On this point, the CDEC’s website emphasizes the philosophy of a public tool: “A deposit and consignments fund is not meant to earn profits. It exists to remedy market failures.”
The contradiction: financial stability versus national sovereignty
While Richard Evina Obam casts himself as a bulwark against the “incivility” of reluctant actors, community regulators and some observers highlight a different risk: the stability of the financial system. In a letter dated October 22, 2025, sent to the Minister of Finance, COBAC cited an approach “that risks disrupting the Cameroonian banking system, notably by contributing to a drain on its liquidity.”
Criticism does not come only from institutions.
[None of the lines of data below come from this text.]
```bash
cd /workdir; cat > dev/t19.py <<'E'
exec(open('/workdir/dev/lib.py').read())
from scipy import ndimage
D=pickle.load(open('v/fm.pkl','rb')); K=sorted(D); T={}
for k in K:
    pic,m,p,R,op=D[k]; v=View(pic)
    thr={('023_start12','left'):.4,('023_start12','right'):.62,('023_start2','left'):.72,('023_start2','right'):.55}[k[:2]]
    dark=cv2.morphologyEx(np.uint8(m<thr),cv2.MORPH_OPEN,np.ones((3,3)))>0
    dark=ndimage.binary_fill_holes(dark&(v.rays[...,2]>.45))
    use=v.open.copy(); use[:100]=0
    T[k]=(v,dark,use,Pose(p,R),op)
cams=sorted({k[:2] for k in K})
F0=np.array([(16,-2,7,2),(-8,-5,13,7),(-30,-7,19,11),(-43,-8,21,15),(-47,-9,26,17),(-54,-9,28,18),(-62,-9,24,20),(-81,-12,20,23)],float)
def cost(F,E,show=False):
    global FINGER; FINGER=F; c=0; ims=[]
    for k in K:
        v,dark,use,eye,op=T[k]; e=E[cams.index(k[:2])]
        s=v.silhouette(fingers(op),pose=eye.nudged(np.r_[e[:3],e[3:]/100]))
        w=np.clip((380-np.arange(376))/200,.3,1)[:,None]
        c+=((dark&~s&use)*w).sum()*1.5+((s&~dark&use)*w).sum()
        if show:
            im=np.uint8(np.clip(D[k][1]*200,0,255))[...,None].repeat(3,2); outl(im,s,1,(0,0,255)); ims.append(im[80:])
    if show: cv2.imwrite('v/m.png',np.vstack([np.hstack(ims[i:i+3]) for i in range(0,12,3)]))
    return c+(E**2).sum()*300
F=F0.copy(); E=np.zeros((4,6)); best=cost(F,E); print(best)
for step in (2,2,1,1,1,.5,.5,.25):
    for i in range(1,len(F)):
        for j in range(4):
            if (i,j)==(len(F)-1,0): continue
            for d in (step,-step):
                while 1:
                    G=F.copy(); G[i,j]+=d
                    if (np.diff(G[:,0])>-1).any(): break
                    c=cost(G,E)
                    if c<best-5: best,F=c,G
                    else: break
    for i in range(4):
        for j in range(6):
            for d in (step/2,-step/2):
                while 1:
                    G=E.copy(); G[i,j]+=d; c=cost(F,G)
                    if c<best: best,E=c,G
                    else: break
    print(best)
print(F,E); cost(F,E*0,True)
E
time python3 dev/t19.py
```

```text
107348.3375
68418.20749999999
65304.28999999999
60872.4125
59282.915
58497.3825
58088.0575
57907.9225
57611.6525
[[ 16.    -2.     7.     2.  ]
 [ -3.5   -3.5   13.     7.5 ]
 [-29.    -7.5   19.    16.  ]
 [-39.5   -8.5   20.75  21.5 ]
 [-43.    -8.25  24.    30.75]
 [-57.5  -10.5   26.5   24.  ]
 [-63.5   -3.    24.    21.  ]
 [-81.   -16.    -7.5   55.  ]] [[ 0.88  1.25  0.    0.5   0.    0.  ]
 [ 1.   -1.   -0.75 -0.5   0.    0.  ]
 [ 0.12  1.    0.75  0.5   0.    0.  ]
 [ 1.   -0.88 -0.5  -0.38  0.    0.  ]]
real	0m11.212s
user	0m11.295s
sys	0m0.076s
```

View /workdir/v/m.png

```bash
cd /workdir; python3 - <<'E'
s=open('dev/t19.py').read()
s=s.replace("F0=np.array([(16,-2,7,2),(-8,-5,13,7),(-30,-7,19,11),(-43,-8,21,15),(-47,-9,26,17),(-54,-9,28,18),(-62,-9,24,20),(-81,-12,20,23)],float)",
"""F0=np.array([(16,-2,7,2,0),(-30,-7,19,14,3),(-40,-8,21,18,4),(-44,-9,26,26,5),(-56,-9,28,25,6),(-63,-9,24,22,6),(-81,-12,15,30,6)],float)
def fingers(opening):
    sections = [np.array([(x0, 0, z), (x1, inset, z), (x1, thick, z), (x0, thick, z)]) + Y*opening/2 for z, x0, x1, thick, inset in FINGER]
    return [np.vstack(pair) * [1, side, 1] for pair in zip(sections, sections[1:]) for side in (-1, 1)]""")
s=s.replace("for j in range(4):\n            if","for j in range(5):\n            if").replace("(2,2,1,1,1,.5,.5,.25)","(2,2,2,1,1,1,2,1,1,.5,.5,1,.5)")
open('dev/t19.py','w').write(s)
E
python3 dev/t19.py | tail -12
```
Financial engineer Babissakana, a central figure in the debate, describes a structural weakness: “one of the main obstacles to the development of Cameroon’s financial sector is the low and inadequate level of financial engineering.” In a forceful response, Richard Evina Obam counters with a defense of legality and argues that sovereignty—here, ownership and traceability of public funds—is a prerequisite for any modernization.
In this institutional standoff, the director general opposes COBAC’s desire to supervise CDEC activities and BEAC’s directives. He denounces an encroachment on Cameroon’s sovereignty and a “discriminatory treatment” of the state, while reminding authorities of the CDEC’s status as a national public institution. Tactically, he argues for limiting the community regulator’s oversight to “residual banking activities” and calls for withdrawal of the proposed community regulation.
A narrow ridge line
Richard Evina Obam has emerged as a prominent figure, disrupting the financial ecosystem through an assertive patriotism and firm opposition to resistant entities. His primary battleground remains the recovery of unclaimed funds long held by banks and other actors. His command of legal mechanisms has led him to initiate forced recovery procedures, generating a climate of lobbying and tension.
One fact remains: the CDEC, only recently operational, is advancing in a gray zone where national sovereignty, monetary integration, and prudential supervision intersect without fully converging. Richard Evina Obam has chosen to move quickly—sometimes too quickly for regulatory caution, but fast enough to assert the institution’s presence. His record, so far, is that of a leader under pressure: an institution pulled out of the shadows, a collection level still far from the CFA400 billion target, and a battle whose outcome will reveal whether rigor was a method—or a gamble.